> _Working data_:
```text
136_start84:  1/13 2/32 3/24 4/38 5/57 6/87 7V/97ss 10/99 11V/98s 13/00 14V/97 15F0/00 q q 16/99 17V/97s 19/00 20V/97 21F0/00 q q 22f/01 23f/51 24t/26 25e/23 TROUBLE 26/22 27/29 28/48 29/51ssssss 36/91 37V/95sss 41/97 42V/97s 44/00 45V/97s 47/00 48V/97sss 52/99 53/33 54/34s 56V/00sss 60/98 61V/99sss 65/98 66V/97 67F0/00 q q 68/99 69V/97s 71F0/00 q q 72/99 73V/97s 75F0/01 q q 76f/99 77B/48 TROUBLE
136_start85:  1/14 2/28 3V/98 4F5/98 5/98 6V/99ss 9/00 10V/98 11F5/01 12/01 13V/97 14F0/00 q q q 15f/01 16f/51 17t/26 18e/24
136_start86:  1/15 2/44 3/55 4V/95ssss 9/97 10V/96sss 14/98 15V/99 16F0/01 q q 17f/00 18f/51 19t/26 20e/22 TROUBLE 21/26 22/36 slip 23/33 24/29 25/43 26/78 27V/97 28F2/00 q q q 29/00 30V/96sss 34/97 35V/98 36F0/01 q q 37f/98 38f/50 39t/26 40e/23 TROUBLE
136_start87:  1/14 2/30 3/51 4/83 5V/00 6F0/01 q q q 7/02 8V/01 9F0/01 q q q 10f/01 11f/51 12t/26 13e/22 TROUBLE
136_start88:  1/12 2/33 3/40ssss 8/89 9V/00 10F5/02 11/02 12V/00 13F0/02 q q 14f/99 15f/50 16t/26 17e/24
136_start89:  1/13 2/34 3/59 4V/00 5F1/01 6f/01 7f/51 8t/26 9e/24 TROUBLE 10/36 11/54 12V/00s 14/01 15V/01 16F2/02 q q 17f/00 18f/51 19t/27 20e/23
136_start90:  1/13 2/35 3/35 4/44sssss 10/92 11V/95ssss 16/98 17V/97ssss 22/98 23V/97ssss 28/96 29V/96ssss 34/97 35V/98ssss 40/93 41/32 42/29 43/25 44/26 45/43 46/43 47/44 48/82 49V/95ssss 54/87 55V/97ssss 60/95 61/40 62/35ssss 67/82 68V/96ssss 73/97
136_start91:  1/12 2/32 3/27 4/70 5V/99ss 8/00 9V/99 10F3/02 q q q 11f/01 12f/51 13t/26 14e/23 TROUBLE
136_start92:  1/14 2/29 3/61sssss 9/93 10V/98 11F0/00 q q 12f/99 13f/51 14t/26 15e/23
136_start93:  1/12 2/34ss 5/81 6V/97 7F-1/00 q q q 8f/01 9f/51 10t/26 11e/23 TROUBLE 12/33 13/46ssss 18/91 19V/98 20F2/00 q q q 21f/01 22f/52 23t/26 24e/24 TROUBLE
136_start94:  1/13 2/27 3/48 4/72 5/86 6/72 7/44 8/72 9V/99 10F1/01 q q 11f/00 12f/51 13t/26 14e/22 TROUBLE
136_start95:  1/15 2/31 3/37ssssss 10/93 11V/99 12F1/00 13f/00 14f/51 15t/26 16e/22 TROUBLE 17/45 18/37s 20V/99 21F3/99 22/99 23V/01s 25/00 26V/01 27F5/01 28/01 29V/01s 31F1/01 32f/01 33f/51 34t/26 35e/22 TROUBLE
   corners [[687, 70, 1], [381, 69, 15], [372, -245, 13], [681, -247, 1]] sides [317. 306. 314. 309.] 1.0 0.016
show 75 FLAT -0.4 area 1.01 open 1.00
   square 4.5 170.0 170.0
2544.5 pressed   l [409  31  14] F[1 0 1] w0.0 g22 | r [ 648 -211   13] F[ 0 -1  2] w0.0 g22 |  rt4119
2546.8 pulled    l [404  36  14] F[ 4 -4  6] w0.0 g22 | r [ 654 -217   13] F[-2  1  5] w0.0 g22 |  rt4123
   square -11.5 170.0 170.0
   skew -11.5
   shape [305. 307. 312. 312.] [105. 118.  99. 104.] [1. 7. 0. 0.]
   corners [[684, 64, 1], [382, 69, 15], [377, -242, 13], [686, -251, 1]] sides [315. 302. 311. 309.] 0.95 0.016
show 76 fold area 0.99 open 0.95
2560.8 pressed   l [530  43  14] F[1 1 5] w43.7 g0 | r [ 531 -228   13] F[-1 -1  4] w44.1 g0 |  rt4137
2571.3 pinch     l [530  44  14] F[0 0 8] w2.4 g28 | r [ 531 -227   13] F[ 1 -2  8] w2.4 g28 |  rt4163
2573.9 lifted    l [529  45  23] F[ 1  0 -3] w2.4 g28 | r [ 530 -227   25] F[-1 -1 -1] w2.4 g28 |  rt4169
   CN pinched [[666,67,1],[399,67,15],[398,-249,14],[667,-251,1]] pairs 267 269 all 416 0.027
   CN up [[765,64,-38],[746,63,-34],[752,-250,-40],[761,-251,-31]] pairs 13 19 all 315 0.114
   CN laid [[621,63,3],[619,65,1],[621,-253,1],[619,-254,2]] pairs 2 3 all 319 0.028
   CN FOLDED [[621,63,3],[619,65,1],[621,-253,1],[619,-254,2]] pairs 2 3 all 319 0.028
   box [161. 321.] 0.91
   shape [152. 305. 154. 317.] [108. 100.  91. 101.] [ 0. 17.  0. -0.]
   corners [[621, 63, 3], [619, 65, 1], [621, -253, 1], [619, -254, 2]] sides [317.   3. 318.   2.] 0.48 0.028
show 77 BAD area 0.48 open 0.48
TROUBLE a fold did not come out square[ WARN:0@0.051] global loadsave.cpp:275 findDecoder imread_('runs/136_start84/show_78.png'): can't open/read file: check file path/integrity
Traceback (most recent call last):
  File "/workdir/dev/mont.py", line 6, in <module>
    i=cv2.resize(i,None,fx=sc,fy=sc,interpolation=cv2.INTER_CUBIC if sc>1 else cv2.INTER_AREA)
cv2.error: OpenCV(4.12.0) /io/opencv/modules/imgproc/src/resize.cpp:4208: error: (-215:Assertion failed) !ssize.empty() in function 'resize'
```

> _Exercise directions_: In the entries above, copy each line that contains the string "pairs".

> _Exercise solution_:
   CN pinched [[666,67,1],[399,67,15],[398,-249,14],[667,-251,1]] pairs 267 269 all 416 0.027
   CN up [[765,64,-38],[746,63,-34],[752,-250,-40],[761,-251,-31]] pairs 13 19 all 315 0.114
   CN laid [[621,63,3],[619,65,1],[621,-253,1],[619,-254,2]] pairs 2 3 all 319 0.028
   CN FOLDED [[621,63,3],[619,65,1],[621,-253,1],[619,-254,2]] pairs 2 3 all 319 0.028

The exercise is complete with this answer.